Serotonin was found to be present in neoplastic or tumor cells and the 5HT2-like receptor was found to be present on tumor cells. It has been demonstrated that like activated T cells, tumor cell proliferation can be regulated by serotonin receptor agonists and antagonists as well as by inhibition of serotonin synthesis.

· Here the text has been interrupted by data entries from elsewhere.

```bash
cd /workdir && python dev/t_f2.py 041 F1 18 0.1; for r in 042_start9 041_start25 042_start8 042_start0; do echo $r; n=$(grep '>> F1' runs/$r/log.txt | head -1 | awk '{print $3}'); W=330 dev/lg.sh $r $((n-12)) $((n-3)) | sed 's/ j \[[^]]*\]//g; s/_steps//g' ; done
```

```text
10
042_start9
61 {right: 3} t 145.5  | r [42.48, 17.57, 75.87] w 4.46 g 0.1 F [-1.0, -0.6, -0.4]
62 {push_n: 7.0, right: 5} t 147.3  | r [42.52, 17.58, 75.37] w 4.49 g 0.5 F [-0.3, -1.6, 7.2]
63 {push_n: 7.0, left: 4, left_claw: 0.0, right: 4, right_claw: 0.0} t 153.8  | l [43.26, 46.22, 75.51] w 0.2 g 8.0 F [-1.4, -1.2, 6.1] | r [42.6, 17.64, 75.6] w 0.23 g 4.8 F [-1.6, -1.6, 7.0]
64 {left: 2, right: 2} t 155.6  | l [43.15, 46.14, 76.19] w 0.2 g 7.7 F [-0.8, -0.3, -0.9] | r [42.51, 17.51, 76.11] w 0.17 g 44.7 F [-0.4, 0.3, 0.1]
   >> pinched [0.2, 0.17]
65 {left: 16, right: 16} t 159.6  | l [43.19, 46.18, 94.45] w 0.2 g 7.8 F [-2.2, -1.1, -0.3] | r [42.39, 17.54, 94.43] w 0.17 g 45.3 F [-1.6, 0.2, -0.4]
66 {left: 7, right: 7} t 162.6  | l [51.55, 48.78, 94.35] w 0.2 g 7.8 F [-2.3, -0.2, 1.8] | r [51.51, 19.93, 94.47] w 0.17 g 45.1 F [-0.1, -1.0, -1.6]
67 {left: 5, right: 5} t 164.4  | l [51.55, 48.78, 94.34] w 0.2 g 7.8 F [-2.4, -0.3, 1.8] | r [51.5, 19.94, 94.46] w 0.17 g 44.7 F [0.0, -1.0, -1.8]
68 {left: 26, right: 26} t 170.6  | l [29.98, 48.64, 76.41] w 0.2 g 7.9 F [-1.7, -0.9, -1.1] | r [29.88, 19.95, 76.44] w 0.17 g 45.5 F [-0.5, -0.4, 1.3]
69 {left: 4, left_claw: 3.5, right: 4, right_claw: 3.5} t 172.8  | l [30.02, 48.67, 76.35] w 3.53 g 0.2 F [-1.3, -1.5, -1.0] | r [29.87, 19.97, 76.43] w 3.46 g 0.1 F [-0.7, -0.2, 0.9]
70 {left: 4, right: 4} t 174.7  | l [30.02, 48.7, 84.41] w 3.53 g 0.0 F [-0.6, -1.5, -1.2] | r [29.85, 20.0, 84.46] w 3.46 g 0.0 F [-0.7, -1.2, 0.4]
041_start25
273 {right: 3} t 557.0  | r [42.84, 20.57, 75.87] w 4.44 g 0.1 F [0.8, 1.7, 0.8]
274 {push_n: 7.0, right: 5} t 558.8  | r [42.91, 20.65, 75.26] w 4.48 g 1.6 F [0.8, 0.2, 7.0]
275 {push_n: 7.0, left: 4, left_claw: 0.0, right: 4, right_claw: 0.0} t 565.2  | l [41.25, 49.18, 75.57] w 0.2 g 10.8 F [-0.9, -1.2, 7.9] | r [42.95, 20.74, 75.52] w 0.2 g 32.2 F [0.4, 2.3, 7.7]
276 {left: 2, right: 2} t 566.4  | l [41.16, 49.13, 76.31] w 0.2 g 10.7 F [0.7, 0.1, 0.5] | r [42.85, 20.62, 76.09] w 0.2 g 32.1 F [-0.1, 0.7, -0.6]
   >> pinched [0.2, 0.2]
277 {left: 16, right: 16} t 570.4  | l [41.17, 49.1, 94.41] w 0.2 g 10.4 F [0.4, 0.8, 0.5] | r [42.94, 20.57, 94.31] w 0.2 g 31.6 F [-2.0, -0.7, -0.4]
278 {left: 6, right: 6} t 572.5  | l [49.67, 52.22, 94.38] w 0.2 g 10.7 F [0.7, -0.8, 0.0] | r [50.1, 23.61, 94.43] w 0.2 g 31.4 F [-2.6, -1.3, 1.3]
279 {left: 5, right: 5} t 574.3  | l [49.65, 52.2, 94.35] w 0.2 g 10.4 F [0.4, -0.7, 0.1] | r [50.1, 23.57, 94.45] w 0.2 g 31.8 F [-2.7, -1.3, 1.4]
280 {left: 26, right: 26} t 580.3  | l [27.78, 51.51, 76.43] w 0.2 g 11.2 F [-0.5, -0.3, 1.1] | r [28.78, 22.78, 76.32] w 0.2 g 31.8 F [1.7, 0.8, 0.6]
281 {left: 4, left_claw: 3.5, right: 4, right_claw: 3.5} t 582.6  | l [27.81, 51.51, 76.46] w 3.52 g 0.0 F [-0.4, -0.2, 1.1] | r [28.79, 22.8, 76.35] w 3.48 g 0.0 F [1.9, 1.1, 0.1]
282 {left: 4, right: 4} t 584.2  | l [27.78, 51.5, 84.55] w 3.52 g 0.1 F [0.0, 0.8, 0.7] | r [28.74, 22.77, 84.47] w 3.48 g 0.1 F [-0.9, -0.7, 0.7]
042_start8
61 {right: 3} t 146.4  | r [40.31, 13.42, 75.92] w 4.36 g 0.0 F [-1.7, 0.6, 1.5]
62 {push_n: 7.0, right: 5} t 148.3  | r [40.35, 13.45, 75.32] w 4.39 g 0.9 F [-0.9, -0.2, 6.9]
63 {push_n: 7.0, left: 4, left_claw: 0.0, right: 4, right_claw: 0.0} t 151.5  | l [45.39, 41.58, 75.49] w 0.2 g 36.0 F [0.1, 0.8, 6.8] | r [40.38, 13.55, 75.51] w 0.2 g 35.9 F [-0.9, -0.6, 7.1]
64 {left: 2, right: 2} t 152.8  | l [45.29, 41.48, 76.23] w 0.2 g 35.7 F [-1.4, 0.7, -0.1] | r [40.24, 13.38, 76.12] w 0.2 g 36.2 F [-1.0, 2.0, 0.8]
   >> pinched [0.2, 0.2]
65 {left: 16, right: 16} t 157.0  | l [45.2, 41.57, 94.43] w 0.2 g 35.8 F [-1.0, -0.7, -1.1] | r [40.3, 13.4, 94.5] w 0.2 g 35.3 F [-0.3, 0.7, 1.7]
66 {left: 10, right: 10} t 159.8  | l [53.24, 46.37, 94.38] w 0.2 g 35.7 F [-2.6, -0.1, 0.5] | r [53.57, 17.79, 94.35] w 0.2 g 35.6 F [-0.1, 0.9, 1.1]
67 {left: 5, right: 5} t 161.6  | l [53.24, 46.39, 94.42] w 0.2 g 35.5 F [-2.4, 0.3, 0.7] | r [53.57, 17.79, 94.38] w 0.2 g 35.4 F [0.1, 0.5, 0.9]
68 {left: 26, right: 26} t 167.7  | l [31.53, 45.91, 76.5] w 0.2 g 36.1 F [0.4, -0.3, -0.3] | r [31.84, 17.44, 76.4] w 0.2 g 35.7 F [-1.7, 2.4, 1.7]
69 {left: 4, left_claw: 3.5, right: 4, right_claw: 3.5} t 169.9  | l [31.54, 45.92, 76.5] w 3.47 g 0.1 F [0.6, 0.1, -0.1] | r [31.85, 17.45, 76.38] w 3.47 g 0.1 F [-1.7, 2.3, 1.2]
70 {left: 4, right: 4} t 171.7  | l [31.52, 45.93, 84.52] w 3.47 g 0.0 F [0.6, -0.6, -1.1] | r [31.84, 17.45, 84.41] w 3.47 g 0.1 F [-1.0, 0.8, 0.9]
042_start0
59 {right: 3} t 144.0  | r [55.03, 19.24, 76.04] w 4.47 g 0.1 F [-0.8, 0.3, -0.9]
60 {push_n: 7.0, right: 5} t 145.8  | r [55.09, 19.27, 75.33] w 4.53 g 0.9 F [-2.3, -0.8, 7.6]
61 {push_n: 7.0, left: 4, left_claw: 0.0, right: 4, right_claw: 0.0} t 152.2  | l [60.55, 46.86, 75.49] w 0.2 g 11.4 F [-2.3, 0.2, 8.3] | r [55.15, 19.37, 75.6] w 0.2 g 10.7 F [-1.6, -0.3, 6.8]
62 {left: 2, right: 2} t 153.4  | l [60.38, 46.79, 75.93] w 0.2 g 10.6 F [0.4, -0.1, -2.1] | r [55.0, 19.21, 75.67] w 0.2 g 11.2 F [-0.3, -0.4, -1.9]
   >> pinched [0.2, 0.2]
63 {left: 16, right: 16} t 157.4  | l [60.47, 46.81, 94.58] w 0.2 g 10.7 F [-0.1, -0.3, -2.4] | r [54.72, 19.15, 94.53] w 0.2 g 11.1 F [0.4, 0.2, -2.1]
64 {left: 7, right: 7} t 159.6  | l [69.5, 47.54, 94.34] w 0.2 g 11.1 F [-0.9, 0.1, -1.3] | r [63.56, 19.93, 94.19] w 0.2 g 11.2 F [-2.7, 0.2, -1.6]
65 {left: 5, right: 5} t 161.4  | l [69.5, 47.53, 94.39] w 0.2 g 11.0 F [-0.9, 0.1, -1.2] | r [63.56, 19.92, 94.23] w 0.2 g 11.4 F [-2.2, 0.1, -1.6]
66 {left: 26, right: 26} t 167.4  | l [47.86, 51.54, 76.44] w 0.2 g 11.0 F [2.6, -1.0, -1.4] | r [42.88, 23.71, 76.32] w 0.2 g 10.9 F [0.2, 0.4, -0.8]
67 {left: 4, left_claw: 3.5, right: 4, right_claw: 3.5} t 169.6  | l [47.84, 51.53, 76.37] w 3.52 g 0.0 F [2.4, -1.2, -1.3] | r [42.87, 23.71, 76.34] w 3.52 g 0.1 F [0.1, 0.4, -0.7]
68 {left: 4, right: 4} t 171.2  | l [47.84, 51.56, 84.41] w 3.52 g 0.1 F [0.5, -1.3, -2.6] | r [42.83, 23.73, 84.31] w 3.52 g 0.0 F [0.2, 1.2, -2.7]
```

In nervous tissue, serotonin (5-hydroxytryptamine, 5HT) is synthesized by hydroxylation and decarboxylation of tryptophan and is stored in granules (35-36). It is released in response to appropriate stimuli and binds to specific receptors on neighboring cells activating second messenger pathways (37-39). The rate limiting step in serotonin synthesis is the level of tryptophan hydroxylase activity. A specific enzyme inhibitor of tryptophan hydroxylase, p-chlorophenylalanine (pCPA), has been employed to deplete serotonin levels within cells (40-41). Human cervical carcinoma cells (ME-180) were treated with pCPA for 48 hr in the presence or absence of 5-OH-tryptophan and analyzed for 5HT content or for rates of cell proliferation. Cultured cells contained 13 ± 2 pmol/mg protein 5HT which was reduced to 4 ± 1 pmol/mg protein 5HT after treatment with pCPA. Similarly, media from cultured cells contained 44 nM 5HT which was reduced to 10 nM by culturing with pCPA. Addition of 5-OH-tryptophan restored 5HT levels to that of control cells. Treatment of ME-180 cells with pCPA also reduced H-TdR incorporation by 70%. Inhibition was also largely reversed by 5-OH-tryptophan (Table VIII). Several additional tumor cells lines and normal diploid cell lines were also analyzed for 5HT content and cultured for 48 hr in the presence of pCPA to reduce 5HT levels (table IX). The concentration of 5HT in cell extracts ranged between 10-40 pmol/mg protein. 5-OH-tryptophan, the precursor of 5HT, was not detectable in cell extracts. Culturing cells in the presence of pCPA inhibited cell proliferation in 5 of 6 tumor cell lines examined but did not significantly affect proliferation of normal diploid
cells. Addition of 5-OH-tryptophan to cell cultures treated with pCPA largely reversed inhibition of proliferation in tumor cell cultures but did not appreciably affect proliferation in cultures of normal diploid cells . Thus , depletion of 5HT resulted in inhibition of tumor cell proliferation but not normal cell proliferation and restoration of 5HT levels by addition of 5-OH-tryptophah restored proliferation in these cells.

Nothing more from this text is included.